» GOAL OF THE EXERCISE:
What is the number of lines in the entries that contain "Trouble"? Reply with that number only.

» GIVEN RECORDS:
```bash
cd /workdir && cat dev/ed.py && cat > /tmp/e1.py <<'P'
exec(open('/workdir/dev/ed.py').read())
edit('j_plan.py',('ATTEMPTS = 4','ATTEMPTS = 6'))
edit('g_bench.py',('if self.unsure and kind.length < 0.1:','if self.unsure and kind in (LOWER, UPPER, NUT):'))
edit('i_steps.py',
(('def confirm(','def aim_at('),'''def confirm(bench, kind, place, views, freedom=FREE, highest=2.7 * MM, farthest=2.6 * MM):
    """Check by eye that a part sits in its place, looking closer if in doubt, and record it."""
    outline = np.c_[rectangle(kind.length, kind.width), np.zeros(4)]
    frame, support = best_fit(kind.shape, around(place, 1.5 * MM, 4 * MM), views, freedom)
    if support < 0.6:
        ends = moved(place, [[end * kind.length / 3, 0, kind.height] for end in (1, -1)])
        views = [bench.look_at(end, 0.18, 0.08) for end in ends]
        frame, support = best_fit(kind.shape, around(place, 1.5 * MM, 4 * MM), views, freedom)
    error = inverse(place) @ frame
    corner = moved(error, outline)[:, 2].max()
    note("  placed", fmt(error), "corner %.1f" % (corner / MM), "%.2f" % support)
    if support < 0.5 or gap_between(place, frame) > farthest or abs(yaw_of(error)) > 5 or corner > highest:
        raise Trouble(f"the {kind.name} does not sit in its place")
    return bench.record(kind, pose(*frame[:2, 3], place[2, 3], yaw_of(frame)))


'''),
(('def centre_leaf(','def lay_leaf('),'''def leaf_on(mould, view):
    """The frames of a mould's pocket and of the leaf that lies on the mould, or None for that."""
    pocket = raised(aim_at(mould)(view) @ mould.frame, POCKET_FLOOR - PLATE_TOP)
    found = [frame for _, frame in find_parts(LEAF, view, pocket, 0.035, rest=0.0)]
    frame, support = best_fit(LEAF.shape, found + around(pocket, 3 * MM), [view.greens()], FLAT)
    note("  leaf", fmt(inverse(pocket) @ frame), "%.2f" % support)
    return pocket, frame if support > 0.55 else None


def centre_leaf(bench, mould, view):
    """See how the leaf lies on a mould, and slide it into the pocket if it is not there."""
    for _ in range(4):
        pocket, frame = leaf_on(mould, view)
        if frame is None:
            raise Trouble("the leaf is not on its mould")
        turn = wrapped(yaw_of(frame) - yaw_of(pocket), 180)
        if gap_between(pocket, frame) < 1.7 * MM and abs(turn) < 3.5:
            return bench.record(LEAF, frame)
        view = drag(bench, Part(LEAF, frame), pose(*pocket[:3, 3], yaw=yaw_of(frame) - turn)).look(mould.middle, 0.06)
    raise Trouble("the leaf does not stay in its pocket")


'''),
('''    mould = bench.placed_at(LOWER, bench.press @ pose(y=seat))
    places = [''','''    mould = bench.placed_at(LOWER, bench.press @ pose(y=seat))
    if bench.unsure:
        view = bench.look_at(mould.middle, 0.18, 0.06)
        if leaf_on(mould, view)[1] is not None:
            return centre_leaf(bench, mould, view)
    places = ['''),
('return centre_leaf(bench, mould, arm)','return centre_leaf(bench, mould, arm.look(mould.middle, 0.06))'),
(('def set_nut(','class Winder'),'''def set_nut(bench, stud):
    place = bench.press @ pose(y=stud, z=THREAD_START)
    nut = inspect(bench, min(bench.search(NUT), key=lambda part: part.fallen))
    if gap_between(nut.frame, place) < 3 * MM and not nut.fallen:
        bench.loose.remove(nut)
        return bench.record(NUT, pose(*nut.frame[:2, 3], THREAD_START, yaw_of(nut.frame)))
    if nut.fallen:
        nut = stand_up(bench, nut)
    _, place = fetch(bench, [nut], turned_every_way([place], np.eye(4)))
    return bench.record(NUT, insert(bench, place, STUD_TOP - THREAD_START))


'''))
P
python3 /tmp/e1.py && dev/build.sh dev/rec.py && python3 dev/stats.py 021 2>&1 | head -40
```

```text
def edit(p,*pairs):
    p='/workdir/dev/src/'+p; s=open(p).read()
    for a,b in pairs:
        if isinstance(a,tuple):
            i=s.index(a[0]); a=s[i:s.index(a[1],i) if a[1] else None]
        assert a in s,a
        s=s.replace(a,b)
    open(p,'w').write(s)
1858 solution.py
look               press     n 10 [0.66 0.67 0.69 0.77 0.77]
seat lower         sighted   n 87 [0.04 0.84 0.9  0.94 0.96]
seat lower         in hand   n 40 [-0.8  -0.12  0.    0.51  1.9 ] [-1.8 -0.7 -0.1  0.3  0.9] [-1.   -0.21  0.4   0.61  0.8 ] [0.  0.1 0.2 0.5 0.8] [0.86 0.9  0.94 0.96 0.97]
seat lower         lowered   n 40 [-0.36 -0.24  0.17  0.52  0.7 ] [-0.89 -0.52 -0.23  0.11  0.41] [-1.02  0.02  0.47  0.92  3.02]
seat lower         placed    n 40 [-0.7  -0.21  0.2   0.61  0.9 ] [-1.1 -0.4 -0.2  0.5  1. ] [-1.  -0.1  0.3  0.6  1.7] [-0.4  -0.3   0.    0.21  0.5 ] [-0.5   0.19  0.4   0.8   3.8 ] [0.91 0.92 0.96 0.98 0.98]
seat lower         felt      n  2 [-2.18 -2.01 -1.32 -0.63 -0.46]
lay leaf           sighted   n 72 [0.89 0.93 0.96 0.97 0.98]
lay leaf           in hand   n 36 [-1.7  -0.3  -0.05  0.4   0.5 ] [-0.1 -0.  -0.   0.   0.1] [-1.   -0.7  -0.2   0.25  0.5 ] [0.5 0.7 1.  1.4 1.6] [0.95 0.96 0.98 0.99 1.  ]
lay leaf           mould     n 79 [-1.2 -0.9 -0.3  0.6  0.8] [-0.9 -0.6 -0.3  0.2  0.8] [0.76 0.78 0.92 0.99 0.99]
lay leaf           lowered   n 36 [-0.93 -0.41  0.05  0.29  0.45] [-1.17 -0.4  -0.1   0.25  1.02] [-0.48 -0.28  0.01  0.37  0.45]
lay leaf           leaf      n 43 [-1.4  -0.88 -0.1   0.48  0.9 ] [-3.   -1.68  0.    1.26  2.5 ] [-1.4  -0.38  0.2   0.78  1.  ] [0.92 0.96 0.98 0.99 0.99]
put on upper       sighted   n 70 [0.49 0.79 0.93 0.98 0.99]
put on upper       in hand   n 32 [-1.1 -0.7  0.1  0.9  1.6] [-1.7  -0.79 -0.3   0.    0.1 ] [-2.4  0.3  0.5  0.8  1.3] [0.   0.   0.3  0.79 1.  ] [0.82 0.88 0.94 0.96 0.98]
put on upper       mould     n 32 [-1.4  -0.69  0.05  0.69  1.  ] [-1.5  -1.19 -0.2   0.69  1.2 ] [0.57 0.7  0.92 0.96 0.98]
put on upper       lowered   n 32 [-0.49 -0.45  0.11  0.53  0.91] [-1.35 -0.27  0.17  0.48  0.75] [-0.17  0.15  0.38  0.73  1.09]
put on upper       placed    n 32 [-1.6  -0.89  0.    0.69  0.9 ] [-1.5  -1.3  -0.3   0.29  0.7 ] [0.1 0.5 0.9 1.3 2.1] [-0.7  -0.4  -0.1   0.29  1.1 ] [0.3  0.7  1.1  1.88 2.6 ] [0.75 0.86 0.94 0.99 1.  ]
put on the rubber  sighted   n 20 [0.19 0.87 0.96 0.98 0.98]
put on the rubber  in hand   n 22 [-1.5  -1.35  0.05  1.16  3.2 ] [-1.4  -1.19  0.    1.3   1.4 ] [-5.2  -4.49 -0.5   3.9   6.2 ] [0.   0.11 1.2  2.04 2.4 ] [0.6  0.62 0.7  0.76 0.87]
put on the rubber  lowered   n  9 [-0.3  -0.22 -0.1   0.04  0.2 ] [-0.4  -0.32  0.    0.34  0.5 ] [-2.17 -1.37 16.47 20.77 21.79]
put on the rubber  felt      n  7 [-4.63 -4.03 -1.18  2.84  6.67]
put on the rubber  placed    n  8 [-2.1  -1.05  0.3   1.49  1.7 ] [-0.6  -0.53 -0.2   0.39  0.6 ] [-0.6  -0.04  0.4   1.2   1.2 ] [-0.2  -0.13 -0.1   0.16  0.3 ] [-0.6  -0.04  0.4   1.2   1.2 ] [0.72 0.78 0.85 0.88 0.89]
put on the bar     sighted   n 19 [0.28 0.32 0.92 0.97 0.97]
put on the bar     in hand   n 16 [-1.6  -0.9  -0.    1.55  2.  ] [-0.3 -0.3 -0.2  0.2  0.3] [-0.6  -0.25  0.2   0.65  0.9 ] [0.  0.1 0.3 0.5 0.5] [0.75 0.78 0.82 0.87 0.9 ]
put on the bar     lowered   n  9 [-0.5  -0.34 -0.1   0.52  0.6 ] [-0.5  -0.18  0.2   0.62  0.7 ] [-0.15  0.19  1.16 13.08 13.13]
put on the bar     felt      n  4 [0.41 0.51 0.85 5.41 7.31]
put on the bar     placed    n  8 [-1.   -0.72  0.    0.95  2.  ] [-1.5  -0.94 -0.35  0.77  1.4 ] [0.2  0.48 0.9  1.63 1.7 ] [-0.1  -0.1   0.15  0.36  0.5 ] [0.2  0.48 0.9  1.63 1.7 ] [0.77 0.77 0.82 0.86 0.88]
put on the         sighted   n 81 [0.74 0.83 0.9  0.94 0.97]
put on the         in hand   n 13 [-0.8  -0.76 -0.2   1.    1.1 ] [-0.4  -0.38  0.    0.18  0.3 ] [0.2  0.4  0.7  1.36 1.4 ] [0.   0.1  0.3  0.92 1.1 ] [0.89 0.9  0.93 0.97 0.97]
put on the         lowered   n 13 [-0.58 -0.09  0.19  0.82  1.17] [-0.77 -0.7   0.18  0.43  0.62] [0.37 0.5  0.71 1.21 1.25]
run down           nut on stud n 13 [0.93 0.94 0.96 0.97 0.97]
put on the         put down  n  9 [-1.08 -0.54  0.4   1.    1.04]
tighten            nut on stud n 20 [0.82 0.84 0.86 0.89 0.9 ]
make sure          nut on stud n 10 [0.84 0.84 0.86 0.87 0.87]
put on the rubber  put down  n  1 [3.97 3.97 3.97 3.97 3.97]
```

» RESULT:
3